Британский режиссер Грэм Вик поставил в Мариинском театре оперу Мусоргского «Борис Годунов» как злободневный горестный политический памфлет.
Тая детали, мистер Вик интриговал: мол, в стороне от актуальных российских событий его «Годунов» не остается. Но мы же знаем, как долог технологический процесс подготовки спектакля со сложными масштабными декорациями, потому можно с уверенностью сказать: многоопытный английский режиссер провидел эти события задолго до их начала.
Боюсь, за беспощадную наблюдательность Вика вместе с художником Стюартом Нанном нарекут современными де Кюстинами — их глаз точно подметил черты, по которым мы часто скользим, не видя.
Народ согнали просить Бориса на руководящую должность в типовой бетонный брежневский Дворец съездов: обшарпанный донельзя, с отвалившейся местами мраморной плиткой, выходом служит проем под лестницей, где навалены мешки с мусором и ломаная мебель. Герб СССР уже содрали, но еще не спрятали. Венчание на царство: срывают грязноватые драпировки, за ними — стоящий диагонально гигантский, во всю высь, иконостас с царскими вратами, под углом — золоченый борт театрального балкона. Келья Пимена — всего лишь стол на фоне этого иконостаса, только пространство сверху косой дугой отрезает черный занавес. Дальше декорация превращается в корчму на литовской границе: фрагменты иконостаса разъезжаются, открывая неоновую рекламу и двери стрип-бара, но остальные части алтарной преграды так и стоят. Это главный сценографический образ спектакля: в России всё происходит везде и одновременно. На него работают и многочисленные анахронизмы: челночницы с клетчатыми сумками — и мобильники, костюмы явно начала 1990-х — и ноутбуки у Пимена и маленького Феди Годунова и т. д. Хотя формально время все-таки движется: Дворец съездов к концу правления царя Бориса починили, водрузили орла о двух головах, балкон декорировали триколором — и теперь здесь Госдума. Уже, ввиду того что власть шатается, успевшая стать местом для дискуссий — под гербом красной краской намалевано: «Народ хочет перемен». Тетки в трауре являются с заготовленными венками, игнорируя годуновское «Я царь еще», и, едва дождавшись последнего хрипа, заваливают ими тело.

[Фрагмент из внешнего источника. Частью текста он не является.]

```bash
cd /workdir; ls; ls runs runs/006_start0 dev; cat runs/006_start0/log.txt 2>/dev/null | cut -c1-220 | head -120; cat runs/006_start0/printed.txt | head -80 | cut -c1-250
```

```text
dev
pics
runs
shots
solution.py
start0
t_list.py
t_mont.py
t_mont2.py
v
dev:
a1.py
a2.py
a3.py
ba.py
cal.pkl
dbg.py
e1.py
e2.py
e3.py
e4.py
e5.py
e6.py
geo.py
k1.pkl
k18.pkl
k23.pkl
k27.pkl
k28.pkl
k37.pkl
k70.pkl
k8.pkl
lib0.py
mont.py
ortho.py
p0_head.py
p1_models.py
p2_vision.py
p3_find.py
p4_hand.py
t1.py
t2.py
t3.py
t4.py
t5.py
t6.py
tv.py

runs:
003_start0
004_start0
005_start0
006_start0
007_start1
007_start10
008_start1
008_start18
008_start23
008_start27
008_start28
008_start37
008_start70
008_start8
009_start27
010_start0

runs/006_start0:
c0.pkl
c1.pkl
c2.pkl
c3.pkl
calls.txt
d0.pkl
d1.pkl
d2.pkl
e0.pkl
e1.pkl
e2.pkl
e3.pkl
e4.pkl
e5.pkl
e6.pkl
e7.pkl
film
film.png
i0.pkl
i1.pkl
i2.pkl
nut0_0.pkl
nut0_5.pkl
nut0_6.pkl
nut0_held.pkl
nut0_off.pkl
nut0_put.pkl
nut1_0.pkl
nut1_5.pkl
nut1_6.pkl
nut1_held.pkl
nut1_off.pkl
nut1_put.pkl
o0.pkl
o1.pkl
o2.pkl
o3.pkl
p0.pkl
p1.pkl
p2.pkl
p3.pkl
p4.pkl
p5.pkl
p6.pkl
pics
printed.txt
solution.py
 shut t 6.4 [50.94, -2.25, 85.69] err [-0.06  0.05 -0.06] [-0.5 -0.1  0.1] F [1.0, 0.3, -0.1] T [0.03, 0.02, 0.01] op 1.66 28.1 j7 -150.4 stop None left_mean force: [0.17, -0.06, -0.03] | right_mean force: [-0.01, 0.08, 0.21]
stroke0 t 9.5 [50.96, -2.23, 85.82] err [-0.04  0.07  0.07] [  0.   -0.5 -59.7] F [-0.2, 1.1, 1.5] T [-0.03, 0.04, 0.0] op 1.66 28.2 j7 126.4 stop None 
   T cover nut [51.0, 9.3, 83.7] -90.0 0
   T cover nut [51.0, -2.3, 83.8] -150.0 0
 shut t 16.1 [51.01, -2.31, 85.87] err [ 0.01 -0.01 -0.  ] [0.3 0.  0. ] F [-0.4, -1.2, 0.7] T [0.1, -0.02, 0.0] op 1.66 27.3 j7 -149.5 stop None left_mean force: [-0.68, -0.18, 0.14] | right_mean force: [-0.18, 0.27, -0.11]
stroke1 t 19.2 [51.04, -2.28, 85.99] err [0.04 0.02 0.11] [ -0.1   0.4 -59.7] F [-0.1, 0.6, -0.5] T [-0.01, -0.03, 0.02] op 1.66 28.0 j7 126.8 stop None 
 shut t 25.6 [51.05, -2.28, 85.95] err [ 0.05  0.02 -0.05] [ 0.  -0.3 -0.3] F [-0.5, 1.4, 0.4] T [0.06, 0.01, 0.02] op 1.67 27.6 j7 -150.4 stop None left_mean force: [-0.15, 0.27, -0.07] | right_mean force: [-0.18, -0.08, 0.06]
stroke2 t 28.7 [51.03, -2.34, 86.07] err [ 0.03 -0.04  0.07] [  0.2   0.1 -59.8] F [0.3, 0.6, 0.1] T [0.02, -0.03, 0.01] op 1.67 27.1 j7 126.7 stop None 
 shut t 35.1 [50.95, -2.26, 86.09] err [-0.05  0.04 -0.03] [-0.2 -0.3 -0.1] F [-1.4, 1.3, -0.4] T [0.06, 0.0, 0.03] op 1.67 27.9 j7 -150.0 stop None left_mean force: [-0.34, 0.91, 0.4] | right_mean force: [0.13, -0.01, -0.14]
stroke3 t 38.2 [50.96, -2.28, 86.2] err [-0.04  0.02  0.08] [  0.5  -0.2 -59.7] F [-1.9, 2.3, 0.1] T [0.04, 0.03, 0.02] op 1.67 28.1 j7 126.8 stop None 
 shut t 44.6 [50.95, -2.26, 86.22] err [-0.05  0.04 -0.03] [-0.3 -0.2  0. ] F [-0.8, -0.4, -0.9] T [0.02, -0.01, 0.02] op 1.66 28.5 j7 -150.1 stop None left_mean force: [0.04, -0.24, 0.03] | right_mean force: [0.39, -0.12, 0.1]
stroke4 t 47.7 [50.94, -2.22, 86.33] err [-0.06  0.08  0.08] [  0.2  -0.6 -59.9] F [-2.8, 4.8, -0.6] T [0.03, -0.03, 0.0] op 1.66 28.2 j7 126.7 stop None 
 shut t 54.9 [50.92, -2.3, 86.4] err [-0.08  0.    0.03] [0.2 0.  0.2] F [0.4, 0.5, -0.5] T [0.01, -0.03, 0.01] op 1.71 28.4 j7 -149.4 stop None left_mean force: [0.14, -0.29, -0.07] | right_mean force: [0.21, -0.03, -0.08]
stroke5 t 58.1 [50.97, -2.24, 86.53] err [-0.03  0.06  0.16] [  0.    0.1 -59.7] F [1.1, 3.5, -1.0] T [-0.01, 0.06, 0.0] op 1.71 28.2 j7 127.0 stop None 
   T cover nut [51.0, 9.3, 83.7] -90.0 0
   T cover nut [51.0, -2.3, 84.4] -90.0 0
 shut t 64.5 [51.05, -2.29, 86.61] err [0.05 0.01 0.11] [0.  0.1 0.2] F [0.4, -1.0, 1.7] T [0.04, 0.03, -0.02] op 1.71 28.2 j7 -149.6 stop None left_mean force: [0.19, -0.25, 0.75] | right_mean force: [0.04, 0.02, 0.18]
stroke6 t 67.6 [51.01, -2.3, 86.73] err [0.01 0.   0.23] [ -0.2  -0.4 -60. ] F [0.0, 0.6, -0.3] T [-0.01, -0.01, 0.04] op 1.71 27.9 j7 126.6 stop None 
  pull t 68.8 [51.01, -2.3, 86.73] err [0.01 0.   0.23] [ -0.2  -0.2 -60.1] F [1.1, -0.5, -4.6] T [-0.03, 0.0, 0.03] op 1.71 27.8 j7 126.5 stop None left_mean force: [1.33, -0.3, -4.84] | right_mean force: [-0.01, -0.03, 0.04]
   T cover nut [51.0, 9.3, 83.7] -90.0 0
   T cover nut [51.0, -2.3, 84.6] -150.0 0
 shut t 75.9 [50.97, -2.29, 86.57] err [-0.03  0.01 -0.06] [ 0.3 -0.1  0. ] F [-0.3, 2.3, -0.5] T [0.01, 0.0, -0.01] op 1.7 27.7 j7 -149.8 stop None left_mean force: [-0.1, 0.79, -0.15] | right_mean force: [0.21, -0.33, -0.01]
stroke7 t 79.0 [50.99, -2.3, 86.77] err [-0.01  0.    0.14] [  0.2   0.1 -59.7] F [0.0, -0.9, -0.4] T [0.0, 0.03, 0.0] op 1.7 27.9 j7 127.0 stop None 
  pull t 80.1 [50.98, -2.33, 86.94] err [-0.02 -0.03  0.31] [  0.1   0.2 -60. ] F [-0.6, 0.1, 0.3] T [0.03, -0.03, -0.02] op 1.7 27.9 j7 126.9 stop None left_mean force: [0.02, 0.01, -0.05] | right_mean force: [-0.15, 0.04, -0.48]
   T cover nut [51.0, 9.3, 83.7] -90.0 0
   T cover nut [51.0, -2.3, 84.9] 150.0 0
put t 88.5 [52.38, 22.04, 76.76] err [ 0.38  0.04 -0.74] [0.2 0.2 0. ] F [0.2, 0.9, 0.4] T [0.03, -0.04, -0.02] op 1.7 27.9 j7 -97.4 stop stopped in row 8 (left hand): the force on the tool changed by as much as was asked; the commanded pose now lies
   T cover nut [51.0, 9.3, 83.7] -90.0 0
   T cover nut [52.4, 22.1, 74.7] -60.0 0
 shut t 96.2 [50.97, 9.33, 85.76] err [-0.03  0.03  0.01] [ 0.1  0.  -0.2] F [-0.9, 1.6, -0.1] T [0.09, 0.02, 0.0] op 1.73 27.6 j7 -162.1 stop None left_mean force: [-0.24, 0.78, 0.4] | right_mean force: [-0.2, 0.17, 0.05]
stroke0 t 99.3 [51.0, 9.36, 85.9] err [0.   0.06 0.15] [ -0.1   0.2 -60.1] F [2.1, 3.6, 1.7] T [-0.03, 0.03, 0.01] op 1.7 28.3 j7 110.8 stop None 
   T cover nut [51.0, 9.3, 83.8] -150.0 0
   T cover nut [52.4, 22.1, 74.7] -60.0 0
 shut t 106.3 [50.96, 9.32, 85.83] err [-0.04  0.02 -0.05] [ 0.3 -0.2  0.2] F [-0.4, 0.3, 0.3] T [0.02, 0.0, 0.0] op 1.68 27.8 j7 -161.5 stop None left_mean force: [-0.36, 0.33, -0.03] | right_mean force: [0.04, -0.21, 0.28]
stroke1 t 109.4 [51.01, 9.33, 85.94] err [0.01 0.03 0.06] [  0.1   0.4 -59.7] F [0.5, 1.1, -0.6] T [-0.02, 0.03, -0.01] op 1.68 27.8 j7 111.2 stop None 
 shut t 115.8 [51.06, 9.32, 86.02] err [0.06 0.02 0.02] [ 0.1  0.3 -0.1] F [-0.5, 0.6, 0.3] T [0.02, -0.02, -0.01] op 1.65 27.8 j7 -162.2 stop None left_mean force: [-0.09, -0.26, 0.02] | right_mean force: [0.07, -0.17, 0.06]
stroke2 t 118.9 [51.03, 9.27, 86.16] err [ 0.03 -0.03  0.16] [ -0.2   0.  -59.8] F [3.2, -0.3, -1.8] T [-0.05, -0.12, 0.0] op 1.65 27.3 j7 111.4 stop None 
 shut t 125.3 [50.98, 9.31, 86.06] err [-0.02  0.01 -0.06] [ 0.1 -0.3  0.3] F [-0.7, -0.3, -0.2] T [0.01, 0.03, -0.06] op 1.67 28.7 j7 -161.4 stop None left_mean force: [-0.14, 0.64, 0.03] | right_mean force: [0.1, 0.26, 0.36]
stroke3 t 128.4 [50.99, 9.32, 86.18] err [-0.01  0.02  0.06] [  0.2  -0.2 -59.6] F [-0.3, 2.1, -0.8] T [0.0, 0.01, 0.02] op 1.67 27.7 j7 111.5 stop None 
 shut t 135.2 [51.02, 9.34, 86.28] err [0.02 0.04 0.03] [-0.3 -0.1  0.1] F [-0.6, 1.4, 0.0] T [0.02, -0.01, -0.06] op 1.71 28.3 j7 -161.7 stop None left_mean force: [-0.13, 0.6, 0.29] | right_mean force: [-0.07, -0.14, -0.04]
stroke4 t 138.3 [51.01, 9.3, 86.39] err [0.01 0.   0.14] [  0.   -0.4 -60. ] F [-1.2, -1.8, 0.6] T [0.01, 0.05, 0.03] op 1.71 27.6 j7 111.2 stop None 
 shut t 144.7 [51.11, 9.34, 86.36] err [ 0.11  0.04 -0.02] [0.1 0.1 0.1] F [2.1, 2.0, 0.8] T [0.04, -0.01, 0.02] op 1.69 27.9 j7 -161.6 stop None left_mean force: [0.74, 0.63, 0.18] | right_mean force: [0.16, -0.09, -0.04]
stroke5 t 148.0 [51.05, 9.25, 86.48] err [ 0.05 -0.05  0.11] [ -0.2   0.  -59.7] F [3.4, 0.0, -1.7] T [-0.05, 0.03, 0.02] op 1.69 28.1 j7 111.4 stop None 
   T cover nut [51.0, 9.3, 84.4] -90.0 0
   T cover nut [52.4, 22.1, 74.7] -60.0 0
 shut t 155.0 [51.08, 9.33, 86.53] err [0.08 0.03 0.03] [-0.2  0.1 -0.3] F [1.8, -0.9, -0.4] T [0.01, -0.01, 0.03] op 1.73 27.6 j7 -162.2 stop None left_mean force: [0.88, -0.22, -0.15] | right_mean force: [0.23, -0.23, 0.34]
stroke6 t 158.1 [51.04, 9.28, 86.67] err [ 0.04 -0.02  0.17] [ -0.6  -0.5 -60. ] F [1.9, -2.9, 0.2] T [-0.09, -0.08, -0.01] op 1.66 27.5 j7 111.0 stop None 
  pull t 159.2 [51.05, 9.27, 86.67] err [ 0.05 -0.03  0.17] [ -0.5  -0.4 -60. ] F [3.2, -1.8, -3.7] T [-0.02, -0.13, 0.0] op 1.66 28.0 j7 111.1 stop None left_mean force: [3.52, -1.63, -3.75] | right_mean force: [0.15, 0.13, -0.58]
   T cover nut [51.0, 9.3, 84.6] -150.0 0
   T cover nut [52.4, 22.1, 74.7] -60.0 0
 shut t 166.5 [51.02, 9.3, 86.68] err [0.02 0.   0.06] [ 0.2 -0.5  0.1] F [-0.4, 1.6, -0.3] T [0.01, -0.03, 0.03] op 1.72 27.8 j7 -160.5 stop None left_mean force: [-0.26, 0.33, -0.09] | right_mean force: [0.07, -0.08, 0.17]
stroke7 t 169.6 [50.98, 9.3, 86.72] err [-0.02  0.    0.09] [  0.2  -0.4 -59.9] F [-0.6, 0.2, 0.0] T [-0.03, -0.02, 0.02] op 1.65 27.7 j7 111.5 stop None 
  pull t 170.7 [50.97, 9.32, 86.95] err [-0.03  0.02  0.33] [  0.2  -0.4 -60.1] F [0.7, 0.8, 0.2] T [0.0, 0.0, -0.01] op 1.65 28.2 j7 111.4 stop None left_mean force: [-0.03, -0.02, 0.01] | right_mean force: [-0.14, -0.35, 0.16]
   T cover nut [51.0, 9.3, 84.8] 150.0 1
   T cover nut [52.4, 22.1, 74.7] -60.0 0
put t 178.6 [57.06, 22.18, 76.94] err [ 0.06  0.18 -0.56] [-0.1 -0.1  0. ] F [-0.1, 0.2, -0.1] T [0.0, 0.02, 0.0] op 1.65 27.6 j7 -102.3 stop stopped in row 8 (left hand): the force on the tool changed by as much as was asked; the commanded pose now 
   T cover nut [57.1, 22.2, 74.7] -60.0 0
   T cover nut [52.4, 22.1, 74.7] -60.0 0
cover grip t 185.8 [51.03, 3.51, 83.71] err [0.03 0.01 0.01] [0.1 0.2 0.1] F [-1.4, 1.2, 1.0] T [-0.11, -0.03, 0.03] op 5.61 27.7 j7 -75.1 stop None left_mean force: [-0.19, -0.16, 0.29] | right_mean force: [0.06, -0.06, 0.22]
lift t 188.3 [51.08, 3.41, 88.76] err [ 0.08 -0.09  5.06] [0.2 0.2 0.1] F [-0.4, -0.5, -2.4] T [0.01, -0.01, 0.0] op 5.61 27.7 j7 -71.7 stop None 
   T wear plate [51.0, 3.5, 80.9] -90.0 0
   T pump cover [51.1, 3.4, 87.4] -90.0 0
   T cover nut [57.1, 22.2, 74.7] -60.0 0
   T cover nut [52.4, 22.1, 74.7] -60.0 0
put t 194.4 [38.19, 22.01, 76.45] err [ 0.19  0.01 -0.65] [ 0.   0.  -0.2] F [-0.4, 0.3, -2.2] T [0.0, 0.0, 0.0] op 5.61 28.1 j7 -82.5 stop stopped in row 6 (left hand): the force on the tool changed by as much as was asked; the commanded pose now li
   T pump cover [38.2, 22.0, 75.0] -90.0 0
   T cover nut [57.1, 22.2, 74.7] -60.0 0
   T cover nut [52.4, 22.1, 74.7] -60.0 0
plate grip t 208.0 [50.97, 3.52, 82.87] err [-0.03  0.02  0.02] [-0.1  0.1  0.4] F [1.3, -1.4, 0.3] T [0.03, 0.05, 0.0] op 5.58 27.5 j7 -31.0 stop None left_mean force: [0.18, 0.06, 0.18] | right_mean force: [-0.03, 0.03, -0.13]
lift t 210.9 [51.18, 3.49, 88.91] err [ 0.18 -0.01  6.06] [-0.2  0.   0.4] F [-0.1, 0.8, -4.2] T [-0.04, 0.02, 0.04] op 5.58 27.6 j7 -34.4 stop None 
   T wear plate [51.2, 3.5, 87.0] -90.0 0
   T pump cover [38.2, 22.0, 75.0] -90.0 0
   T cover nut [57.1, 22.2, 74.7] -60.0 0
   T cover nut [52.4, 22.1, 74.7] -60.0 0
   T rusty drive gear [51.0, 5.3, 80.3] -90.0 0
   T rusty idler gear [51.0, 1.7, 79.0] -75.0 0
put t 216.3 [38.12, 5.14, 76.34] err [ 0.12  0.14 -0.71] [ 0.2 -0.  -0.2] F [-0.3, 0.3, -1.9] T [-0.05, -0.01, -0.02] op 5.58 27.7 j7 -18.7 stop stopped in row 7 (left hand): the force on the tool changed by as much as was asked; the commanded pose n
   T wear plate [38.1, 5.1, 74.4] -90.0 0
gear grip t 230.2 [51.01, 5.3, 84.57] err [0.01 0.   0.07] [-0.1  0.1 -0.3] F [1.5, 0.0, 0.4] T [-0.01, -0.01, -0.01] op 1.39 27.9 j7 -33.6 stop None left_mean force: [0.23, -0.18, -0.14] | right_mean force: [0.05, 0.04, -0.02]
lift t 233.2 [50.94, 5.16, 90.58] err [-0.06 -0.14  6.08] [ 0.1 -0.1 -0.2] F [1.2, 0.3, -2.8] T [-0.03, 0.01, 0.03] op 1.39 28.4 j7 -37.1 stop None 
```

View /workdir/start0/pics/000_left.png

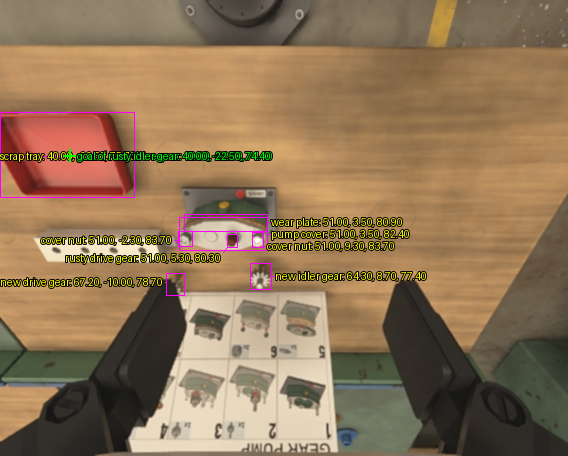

Подробно проработаны не только вещественные, но и психологические детали. Героям и хору придумана достоверная жизнь. Типажи, мизансцены, реакции узнаваемы. Спектакль — ни в коем случае не карикатура, но трезвая констатация без гнева и пристрастия. Это ведь мы свыклись с абсурдным сосуществованием имперской и советской символики, с причудливым гибридом КГБ и РПЦ, и нам не в диковину, когда ОМОН мочит население — а для чего он тогда вообще придуман? Вик же воспринимает наши реалии как нелепые, безумные, бесчеловечные — и дотошно их воспроизводит, пытаясь понять правду чужой души.
Как раз благодаря тому, что эта правда найдена, спектакль захватывает. В нем сложился цельный сильный ансамбль, поют все очень достойно и точны каждый в своем образе, от Евгения Акимова — Шуйского в политбюрошной шапке-пирожке до Андрея Попова — Юродивого, хиппаря во вьетнамках и с косяком. Евгений Никитин в заглавной партии феноменален: великолепный вокал, чеканное актерское мастерство и мощнейшая харизма. С первых же слов первого монолога «Скорбит душа» по спине поползли мурашки, и дальше это чувство не отпускало ни на секунду пребывания Никитина на сцене. Большой трагический артист!
Восхищения заслуживает и Валерий Гергиев, не только как дирижер, мастерски озвучивший партитуру первой редакции оперы Мусоргского со всей ее шероховатостью и варварским саспенсом, но прежде всего как художественный руководитель, позволивший этому умному и смелому спектаклю быть.